Importantly, this model learned to deliver good and stable performance with only 270 samples for training, according to Moore. Typically, thousands or even hundreds of thousands of images were needed to train these algorithms.
"With the new processing units operating with TensorFlow, we've been getting some incredible examples of these models [achieving good and stable performance] with much smaller amounts of data," he said. "We don't know if it's generalizeable to other datasets or modalities, but we've had some encouraging use cases with even small numbers [of training samples]... with this new architecture and these new tools that are coming forward. [This] could open up some interesting possibilities for us as a field as we struggle with very, very large datasets to aggregate."

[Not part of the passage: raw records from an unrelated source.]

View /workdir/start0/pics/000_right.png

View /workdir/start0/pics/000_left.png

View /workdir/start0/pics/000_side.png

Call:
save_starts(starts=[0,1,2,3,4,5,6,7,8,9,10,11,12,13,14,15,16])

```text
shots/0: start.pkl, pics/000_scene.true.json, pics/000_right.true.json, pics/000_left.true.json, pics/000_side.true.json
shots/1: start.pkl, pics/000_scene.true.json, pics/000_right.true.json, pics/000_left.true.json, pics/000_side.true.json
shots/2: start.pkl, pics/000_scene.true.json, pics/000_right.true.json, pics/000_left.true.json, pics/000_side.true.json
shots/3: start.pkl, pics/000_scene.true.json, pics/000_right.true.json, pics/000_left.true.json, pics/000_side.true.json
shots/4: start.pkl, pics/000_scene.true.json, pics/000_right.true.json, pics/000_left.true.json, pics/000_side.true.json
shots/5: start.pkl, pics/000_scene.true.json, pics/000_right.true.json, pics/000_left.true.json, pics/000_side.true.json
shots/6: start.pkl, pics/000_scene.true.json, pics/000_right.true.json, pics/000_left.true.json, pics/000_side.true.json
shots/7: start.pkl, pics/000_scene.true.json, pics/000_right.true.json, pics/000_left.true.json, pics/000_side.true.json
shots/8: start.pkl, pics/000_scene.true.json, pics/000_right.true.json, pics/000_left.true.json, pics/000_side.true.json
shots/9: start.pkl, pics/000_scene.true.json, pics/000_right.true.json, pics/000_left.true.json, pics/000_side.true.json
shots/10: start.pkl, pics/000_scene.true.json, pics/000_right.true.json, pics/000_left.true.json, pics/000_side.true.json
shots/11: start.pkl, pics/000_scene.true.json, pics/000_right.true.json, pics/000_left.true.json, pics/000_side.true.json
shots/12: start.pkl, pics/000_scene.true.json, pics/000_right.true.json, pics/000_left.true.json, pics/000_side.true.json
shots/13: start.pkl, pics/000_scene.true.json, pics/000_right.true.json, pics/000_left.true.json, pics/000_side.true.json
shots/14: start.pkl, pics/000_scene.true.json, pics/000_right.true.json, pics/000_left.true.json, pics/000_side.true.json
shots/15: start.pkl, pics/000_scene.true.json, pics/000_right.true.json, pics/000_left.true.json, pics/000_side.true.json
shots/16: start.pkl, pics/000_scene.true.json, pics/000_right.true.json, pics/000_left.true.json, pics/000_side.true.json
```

A Google spokesperson also noted that more data might allow the model to perform even better.
There are substantial opportunities for joining pathology, genotype, radiology, laboratory, and electronic health record data for machine-learning purposes, Moore said.
"The combination of these tools and parameters feeding in [to an algorithm] will ultimately produce machine learning-enabled outcomes," he said. "I think it's an incredible opportunity for us all, and we all have to pay attention not to be siloed in our particular specialty or area."
From a global perspective, medical imaging is a story of scarcity and error, Moore said. Two-thirds of the world's population lack meaningful access to medical imaging, according to the World Health Organization. Furthermore, approximately 4 billion individuals are in radiology-scarce zones -- meaning there's an inability to acquire images and/or unavailability of a physician to interpret these studies, according to research published in a 2014 paper in the Journal of the American College of Radiology.
In addition, at least 43 million people worldwide are affected by medical errors each year, and the greatest burden is felt in low-income countries, Moore said.
"From a global perspective, it's my hope and my desire that [machine learning] will transform issues of access and quality of medical imaging," Moore said. "But it will have to be done in a very careful manner, with detailed pathology and methodology, and in our traditional processes of publishing peer-reviewed projects and expert review."
Moore said that a cloud platform will be necessary to implement this worldwide. Underserved areas could connect to the cloud platform in a number of ways, perhaps even using high-altitude balloons placed in the stratosphere to provide an aerial worldwide wireless network -- as envisioned in Google's Project Loon, he said.
"My company likes to hold us to a standard of having a billion users for any new product that we design," he said. "We have the opportunity here as a community to affect 4 billion."